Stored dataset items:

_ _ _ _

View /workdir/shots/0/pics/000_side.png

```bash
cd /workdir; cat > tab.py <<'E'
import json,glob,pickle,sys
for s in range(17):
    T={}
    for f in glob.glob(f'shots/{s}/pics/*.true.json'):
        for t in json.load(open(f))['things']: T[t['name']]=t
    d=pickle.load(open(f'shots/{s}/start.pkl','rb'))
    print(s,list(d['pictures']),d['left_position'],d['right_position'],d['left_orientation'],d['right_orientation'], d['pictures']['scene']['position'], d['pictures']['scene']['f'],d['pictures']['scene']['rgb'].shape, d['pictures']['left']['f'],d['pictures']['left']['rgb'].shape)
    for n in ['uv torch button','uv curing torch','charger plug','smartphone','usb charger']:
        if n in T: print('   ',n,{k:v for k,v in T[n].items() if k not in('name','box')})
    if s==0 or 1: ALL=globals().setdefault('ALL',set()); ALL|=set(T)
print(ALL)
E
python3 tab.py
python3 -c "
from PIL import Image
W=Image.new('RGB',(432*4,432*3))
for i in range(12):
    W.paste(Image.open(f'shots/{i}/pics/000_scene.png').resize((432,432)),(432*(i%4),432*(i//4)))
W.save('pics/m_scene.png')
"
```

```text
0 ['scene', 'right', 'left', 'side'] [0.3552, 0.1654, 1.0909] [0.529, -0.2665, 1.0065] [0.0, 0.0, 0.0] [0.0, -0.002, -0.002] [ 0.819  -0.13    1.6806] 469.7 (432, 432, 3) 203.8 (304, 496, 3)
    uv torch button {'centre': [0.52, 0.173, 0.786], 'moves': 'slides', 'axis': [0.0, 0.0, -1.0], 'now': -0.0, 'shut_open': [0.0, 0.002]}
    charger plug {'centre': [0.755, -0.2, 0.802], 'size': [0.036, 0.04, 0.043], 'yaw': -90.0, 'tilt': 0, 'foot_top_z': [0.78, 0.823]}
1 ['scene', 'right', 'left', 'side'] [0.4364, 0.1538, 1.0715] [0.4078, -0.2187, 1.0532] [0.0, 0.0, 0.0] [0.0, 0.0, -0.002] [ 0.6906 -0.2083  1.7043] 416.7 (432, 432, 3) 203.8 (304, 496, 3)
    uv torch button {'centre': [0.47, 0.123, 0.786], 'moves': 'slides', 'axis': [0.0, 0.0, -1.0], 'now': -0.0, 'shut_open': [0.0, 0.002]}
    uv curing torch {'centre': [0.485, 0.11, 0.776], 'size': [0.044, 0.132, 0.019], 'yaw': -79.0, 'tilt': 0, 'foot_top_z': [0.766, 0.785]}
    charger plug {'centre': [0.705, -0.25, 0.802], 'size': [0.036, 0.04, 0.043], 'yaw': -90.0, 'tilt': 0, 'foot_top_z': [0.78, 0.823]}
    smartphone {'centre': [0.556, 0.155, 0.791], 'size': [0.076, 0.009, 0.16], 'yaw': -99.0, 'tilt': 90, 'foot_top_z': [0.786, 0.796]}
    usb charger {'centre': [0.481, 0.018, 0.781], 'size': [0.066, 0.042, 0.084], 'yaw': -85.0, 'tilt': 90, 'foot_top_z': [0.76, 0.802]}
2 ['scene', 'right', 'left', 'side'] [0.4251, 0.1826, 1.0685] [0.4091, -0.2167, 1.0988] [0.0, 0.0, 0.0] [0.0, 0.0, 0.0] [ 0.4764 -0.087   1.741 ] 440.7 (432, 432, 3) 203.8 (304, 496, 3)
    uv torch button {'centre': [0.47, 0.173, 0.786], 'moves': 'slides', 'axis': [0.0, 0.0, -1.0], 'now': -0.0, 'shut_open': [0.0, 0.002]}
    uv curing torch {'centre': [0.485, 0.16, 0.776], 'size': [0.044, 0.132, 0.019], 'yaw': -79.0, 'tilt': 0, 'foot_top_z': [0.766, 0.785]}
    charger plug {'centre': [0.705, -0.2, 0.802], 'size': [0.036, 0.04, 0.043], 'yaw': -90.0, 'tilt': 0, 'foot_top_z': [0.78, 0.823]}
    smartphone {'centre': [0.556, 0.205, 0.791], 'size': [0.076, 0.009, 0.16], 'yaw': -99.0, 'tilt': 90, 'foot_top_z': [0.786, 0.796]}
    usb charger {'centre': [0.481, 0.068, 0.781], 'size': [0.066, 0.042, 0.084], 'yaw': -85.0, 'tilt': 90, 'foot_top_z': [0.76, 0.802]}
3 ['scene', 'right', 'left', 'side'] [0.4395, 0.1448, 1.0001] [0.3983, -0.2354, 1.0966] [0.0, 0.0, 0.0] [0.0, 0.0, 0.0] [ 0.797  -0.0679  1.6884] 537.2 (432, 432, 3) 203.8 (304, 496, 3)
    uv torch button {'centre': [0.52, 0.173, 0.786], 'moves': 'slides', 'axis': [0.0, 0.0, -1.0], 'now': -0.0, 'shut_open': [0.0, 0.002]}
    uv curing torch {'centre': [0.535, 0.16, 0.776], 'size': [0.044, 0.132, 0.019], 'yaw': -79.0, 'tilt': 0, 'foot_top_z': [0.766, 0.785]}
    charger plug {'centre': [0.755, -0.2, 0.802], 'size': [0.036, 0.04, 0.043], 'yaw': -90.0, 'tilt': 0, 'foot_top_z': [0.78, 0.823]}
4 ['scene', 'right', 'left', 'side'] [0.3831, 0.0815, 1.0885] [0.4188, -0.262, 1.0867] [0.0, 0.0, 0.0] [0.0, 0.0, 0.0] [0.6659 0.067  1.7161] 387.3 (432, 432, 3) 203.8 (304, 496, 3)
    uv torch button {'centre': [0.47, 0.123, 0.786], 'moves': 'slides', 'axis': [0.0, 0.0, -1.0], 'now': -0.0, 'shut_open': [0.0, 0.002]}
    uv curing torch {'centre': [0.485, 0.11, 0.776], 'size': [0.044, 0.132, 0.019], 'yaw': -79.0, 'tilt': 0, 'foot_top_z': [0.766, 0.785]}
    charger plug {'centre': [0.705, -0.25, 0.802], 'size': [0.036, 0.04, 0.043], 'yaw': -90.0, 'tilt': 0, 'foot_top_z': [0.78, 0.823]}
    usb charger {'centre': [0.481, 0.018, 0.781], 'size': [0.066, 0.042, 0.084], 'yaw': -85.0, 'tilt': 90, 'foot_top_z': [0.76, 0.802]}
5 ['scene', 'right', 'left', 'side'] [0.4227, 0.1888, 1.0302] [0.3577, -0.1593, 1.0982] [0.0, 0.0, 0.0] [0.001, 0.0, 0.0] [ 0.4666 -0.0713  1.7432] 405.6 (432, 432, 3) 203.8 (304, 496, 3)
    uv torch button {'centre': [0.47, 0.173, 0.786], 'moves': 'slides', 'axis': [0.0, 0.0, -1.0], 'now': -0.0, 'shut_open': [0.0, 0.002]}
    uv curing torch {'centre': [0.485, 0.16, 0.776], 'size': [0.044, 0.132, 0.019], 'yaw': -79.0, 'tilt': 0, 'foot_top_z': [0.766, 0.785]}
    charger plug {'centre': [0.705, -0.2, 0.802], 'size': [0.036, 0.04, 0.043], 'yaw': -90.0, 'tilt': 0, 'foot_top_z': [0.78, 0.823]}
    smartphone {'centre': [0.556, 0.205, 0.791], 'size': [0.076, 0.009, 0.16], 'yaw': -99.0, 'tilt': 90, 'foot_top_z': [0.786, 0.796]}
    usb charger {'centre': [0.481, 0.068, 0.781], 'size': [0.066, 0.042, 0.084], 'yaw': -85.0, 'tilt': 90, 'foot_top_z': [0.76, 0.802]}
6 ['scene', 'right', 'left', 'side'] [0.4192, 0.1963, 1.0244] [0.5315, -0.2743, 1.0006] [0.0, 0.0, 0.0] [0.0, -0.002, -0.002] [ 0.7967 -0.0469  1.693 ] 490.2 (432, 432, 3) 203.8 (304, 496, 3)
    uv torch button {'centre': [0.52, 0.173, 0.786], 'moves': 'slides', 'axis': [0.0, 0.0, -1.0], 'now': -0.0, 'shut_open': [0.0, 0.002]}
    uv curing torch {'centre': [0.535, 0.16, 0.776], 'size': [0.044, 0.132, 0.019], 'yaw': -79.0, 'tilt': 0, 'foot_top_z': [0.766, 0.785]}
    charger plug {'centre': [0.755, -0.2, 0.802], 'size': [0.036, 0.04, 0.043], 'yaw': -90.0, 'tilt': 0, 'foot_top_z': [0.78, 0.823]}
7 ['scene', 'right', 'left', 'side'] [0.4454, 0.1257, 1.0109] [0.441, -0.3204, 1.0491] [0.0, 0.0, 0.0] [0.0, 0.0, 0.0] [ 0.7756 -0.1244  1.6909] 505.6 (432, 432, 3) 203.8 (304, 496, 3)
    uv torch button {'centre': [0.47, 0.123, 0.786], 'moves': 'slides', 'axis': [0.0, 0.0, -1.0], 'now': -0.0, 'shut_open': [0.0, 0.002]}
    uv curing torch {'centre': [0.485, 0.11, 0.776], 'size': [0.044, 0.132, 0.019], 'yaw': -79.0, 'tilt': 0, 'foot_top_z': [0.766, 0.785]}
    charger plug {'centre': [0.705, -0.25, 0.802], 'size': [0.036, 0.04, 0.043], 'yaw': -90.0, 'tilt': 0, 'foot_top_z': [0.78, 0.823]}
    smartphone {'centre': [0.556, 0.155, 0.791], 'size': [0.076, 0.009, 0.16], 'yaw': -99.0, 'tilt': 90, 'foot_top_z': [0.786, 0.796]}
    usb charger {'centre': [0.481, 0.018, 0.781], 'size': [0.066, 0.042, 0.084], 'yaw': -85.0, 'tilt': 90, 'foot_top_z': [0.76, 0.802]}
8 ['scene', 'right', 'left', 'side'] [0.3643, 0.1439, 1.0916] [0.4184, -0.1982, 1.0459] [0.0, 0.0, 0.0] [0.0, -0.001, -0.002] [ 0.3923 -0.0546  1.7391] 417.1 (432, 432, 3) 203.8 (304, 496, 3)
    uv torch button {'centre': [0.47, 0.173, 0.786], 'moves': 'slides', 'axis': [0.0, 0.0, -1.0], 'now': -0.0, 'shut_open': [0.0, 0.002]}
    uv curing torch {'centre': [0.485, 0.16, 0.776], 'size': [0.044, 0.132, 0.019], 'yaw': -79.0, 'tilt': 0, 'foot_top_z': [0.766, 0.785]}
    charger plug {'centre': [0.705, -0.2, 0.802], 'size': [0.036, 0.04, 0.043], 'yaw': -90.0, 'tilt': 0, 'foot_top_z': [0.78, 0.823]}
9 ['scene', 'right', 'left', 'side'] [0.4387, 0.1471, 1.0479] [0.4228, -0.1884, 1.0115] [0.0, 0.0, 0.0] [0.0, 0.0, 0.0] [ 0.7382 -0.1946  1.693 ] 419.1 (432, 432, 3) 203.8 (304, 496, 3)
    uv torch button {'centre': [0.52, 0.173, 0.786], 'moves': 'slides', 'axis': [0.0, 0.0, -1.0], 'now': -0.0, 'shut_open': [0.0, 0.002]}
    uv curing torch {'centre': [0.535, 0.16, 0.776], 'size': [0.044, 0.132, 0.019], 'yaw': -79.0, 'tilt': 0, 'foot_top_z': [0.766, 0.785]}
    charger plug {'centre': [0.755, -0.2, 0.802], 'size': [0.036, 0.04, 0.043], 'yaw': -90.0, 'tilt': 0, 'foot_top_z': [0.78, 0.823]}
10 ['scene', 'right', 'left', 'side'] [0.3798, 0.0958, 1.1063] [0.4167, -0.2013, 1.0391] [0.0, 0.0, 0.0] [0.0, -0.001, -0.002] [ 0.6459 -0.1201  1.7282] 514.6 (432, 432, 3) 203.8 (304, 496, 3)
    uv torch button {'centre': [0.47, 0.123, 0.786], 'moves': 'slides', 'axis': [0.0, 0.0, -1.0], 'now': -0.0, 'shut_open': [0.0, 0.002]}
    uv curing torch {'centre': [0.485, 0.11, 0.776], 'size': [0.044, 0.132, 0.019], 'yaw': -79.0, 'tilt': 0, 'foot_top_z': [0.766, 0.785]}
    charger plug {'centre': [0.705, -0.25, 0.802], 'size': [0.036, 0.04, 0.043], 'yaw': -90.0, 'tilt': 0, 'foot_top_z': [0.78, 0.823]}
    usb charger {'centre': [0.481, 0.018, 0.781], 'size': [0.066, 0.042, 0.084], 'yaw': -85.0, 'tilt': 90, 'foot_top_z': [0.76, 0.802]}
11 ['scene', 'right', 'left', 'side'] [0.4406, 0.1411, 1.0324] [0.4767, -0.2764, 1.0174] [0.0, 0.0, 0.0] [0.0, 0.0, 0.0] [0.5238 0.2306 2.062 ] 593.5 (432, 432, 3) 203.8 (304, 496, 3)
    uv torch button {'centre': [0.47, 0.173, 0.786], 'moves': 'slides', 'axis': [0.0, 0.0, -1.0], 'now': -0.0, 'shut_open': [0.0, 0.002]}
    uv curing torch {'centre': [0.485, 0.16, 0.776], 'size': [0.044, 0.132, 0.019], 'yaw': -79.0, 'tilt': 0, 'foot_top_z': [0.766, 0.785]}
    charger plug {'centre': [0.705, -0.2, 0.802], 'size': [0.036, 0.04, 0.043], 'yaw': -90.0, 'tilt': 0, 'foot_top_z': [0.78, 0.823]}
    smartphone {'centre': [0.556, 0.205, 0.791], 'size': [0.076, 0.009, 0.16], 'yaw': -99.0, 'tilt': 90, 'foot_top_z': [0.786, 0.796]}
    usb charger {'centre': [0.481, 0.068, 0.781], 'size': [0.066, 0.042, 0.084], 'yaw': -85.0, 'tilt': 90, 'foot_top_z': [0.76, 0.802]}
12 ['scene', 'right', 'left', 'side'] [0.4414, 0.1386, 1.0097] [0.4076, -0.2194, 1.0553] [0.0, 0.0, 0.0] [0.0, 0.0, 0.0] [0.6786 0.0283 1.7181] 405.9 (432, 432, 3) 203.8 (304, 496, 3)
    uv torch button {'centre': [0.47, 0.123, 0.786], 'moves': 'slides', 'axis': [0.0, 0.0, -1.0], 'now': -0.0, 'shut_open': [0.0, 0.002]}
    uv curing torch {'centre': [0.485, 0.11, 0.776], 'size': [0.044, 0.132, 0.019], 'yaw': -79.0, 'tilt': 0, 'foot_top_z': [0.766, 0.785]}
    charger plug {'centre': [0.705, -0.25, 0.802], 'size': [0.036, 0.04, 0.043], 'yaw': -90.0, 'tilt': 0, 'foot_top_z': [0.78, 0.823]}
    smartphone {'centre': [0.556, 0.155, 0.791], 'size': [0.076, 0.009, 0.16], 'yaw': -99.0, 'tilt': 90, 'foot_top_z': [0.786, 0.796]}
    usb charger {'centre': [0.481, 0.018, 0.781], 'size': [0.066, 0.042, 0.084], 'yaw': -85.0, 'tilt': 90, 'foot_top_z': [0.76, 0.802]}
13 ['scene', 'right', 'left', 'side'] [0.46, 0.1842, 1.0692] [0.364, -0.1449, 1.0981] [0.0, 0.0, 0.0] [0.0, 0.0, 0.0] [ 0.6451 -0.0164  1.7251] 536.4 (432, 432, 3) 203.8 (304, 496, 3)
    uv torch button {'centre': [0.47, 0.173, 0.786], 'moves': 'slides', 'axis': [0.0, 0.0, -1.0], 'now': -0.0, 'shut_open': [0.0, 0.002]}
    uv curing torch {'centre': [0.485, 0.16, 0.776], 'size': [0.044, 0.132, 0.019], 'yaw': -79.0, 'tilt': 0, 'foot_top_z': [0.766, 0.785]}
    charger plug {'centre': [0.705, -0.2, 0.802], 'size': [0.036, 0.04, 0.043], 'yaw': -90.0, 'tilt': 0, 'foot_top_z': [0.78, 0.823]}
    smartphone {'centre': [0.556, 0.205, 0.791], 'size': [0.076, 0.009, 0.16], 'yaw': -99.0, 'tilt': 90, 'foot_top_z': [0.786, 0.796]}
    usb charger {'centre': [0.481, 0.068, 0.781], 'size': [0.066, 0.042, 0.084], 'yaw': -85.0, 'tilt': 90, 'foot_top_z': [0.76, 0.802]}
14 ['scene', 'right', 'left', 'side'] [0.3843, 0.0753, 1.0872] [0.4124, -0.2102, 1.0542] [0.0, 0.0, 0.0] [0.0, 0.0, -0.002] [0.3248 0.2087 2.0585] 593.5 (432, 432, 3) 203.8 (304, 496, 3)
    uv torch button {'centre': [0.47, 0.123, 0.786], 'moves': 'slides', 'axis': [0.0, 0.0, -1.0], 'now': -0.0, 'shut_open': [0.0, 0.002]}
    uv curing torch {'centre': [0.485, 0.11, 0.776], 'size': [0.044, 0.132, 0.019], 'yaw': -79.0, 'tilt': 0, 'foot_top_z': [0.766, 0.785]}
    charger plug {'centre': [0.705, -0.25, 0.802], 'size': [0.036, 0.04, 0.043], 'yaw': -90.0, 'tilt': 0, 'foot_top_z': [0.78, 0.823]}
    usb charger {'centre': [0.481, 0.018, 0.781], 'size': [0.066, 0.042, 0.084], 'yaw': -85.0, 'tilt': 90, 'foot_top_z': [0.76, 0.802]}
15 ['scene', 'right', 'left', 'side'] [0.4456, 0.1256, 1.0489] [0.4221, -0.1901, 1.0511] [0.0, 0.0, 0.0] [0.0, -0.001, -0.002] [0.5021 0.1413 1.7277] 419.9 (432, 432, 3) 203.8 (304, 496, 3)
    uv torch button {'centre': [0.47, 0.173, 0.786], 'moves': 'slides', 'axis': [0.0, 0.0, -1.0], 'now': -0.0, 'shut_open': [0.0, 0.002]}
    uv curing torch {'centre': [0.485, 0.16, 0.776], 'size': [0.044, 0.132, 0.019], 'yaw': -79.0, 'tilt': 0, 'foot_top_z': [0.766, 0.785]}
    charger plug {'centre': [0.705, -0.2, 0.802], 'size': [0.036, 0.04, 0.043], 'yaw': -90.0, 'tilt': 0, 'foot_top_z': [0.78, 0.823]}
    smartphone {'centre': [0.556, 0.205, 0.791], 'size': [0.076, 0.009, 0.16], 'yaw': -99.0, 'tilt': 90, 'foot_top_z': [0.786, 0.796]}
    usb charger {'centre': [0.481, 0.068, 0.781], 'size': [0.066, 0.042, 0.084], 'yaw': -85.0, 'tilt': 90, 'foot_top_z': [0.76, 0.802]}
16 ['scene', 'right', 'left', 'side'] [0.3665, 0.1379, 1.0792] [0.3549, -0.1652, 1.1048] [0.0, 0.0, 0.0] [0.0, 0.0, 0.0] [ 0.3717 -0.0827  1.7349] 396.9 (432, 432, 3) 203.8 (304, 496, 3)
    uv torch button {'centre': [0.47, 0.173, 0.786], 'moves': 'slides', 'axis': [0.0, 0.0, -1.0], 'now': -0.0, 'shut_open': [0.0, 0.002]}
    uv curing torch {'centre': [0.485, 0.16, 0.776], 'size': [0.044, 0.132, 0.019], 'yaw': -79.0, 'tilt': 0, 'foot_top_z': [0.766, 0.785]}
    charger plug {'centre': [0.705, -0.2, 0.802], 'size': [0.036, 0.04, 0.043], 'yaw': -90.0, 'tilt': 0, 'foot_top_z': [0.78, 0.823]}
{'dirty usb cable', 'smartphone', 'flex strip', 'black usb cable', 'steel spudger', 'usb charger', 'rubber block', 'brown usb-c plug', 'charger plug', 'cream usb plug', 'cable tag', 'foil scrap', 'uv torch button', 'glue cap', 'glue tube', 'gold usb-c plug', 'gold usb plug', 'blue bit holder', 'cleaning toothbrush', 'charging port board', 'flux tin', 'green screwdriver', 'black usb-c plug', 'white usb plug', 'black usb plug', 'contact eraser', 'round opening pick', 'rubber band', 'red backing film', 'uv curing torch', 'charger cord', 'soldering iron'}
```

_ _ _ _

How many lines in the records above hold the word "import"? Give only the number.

2